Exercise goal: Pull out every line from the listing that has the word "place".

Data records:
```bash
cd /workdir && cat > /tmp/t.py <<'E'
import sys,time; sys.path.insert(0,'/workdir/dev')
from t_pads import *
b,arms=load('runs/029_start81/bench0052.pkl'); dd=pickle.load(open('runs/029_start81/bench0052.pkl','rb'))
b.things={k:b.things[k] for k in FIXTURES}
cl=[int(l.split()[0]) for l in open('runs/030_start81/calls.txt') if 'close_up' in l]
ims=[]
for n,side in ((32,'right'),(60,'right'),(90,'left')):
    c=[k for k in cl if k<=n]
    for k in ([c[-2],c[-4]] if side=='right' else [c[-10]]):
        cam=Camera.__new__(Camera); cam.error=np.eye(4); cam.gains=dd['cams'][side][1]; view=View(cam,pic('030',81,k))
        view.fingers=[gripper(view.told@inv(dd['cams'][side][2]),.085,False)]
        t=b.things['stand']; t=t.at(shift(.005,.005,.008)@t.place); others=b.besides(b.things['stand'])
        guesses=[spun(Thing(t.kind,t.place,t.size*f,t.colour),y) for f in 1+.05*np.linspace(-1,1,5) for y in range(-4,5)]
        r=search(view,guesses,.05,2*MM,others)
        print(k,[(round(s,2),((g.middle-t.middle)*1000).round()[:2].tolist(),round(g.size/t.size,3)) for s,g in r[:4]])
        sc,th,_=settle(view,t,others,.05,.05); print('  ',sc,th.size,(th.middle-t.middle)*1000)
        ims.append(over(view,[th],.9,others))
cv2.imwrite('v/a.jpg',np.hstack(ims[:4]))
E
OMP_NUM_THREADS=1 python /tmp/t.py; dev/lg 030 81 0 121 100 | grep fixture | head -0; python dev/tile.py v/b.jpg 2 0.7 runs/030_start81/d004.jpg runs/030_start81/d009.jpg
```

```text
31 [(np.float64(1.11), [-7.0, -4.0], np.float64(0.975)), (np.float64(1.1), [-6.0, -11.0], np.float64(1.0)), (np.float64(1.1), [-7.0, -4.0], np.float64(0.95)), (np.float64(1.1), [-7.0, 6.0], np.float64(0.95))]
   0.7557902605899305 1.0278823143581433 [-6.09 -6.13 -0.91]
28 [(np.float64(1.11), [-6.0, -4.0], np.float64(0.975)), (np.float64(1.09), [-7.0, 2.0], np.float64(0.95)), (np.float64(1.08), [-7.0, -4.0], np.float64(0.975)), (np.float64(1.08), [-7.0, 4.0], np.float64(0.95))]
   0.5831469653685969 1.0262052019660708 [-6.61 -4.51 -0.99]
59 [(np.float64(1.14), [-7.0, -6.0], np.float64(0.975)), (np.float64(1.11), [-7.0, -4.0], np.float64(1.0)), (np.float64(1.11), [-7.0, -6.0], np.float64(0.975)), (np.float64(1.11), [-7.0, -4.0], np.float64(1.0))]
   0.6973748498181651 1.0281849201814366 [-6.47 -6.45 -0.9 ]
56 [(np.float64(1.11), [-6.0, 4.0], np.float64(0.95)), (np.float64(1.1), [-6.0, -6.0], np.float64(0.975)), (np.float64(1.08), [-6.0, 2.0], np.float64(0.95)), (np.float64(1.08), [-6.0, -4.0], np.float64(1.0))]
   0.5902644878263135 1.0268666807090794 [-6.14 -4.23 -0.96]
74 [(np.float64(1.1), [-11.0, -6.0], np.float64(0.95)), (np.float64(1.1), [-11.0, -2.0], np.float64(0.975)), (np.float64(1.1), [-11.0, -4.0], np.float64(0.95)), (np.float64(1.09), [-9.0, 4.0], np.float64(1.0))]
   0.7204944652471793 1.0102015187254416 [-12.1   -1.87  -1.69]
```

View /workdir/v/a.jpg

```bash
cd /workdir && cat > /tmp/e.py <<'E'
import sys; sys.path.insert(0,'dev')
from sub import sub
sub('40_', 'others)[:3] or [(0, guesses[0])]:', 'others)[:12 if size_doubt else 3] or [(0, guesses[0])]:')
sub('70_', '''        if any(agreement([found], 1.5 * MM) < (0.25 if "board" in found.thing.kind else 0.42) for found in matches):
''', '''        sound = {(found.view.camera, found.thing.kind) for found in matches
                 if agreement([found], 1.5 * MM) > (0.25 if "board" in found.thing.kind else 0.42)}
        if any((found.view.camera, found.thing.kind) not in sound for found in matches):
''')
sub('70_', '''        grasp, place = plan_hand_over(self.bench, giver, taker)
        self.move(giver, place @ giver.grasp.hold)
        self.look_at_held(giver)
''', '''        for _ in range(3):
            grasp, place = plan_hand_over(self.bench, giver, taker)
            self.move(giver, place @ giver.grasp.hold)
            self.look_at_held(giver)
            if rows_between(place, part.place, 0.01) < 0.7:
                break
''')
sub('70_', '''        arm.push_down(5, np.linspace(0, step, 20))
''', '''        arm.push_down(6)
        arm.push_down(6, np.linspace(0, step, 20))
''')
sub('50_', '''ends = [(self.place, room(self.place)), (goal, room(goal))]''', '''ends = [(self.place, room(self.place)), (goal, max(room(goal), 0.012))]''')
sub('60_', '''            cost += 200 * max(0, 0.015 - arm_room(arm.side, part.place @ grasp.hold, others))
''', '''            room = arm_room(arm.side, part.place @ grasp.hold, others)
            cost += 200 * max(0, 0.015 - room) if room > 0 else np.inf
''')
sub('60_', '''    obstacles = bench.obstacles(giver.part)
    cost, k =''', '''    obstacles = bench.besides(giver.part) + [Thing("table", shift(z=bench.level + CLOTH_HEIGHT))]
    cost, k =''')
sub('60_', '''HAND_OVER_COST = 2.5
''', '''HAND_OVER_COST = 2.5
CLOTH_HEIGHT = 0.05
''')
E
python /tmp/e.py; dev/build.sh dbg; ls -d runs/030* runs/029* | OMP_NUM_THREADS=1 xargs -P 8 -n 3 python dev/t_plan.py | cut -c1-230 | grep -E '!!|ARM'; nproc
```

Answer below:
        t=b.things['stand']; t=t.at(shift(.005,.005,.008)@t.place); others=b.besides(b.things['stand'])
        guesses=[spun(Thing(t.kind,t.place,t.size*f,t.colour),y) for f in 1+.05*np.linspace(-1,1,5) for y in range(-4,5)]
sub('70_', '''        grasp, place = plan_hand_over(self.bench, giver, taker)
        self.move(giver, place @ giver.grasp.hold)
            grasp, place = plan_hand_over(self.bench, giver, taker)
            self.move(giver, place @ giver.grasp.hold)
            if rows_between(place, part.place, 0.01) < 0.7:
sub('50_', '''ends = [(self.place, room(self.place)), (goal, room(goal))]''', '''ends = [(self.place, room(self.place)), (goal, max(room(goal), 0.012))]''')
sub('60_', '''            cost += 200 * max(0, 0.015 - arm_room(arm.side, part.place @ grasp.hold, others))
''', '''            room = arm_room(arm.side, part.place @ grasp.hold, others)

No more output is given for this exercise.